Parents cried. Students cried. Some of the kids parents even accused my mother of having written the speech, because how in the hell could a seventeen year old kid emotionally move hundreds of people?
She never even read it, or saw the pages before I delivered it. It was my speech. My speech.
When you tell your story, it is unique, it will be passionate and it will resonate with others somewhere.
Buddy taught me about perseverance. He taught me about not giving up. He taught me that obstacles will come no matter what, but it’s in how you navigate around, or even through them that matters.
Years later, rocked by ups and downs and sitting beside a dumpster homeless contemplating where everything went wrong, I remembered Buddy.
As weird as it seems, it was as though he appeared in front of me and gave me a look of, “It’s going to be okay. I’m still here. Remember how you helped me walk again? You’re not a failure, you’ve just fallen. You’re not a loser, you’ve just lost this round. You will succeed, but you have to get back up”.
I got back up.
I did everything I could do to make money and get back on my feet.
I even was on food stamps for a short while in order not to starve.
It was painful.
It was embarrassing.
But it was a process.
You see, finding your vision starts and ends with yourself.
Only you know what is your real passion, what keeps you up at night and what makes you lose sleep.
I can only tell you that from that day I gave the speech, I knew that I would eventually affect thousands and even millions of people’s lives through my writing and words.
Thousands of men around the world have bought and read my books.
Thousands of men read this site daily and I’m working on reaching millions.
This blog started as a way to help men a mere year ago and in 2014 did 6-figures in revenue. To have such a successful start blogging in the first year, is almost unheard of in the blogging world, but it really started over 12 years ago with one speech and a young man’s vision.
There was a spark when I gave that speech. People felt something. I gave it my all. I ‘bled’ in front of them and exposed my soul.

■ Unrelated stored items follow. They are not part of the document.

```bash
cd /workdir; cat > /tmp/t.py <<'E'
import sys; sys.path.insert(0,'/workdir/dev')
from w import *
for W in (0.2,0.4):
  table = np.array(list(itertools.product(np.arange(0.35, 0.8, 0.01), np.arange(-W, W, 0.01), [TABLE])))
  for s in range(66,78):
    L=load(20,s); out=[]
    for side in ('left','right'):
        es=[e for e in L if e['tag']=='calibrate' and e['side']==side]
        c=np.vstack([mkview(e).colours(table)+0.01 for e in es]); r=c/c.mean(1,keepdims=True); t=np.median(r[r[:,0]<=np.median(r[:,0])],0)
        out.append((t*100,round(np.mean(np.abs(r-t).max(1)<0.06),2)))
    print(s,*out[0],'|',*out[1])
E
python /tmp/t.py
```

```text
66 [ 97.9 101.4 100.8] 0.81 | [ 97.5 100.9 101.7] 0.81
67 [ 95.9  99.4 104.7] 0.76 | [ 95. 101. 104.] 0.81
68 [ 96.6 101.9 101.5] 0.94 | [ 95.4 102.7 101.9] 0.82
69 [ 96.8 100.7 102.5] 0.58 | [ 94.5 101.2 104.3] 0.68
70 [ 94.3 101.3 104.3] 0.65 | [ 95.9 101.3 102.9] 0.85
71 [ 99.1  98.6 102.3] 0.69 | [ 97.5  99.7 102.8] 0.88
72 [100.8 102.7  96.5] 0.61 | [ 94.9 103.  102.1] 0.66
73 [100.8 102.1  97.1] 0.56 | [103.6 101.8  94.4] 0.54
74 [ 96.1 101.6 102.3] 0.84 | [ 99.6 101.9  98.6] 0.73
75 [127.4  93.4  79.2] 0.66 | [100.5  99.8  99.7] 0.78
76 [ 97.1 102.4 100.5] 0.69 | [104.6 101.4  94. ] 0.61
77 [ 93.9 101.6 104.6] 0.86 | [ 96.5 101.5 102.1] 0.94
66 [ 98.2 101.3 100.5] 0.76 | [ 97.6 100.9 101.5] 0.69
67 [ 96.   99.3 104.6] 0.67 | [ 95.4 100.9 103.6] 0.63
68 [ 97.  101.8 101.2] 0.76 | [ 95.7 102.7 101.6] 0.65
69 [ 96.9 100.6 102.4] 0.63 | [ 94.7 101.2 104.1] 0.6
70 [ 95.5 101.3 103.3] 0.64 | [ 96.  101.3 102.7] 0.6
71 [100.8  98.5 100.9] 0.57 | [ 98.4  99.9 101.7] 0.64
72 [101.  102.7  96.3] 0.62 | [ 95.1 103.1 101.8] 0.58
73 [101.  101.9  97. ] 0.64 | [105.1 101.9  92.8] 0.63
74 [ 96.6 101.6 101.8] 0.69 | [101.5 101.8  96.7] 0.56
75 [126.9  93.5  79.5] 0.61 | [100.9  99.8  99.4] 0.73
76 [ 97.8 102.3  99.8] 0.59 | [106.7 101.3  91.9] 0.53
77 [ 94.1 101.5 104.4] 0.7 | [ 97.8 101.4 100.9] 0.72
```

I could have played it cool and been witty and made a ‘smart’ sounding speech, but I had to be completely real and deliver what I had at that moment in my life.
If your vision is to write a blog and live a location independent lifestyle, then you have to write about your own experience.
You have to write about your struggles and most importantly, what you have done to overcome those.
Don’t just write about pain and never offer a solution. No one wants to hear or read whining, but if you offer a solution, then you provide hope and hope is in short supply for many people right now.
Be a provider of hope.
Whatever medium your vision is in, provide hope.
Find your vision by looking inside.
Discover what that passion is and what it is that keeps you up at night.
Cultivate that passion.
Pursue that passion with everything that’s within you.
Sacrifice for that passion.
Lose sleep for that passion.
Overcome obstacles for that passion.
Persevere through the pain for that passion.
That is how you find your vision and when you can bring your vision to others in the form of your completed work, you will impact more people than you ever thought possible.
But you must start now.
You must use yourself because no one can tell your story, but yourself.
You must push through the fear of failure in order to complete your vision.
I wish you the best in your quest and I’m sure somewhere in Heaven, Buddy does too.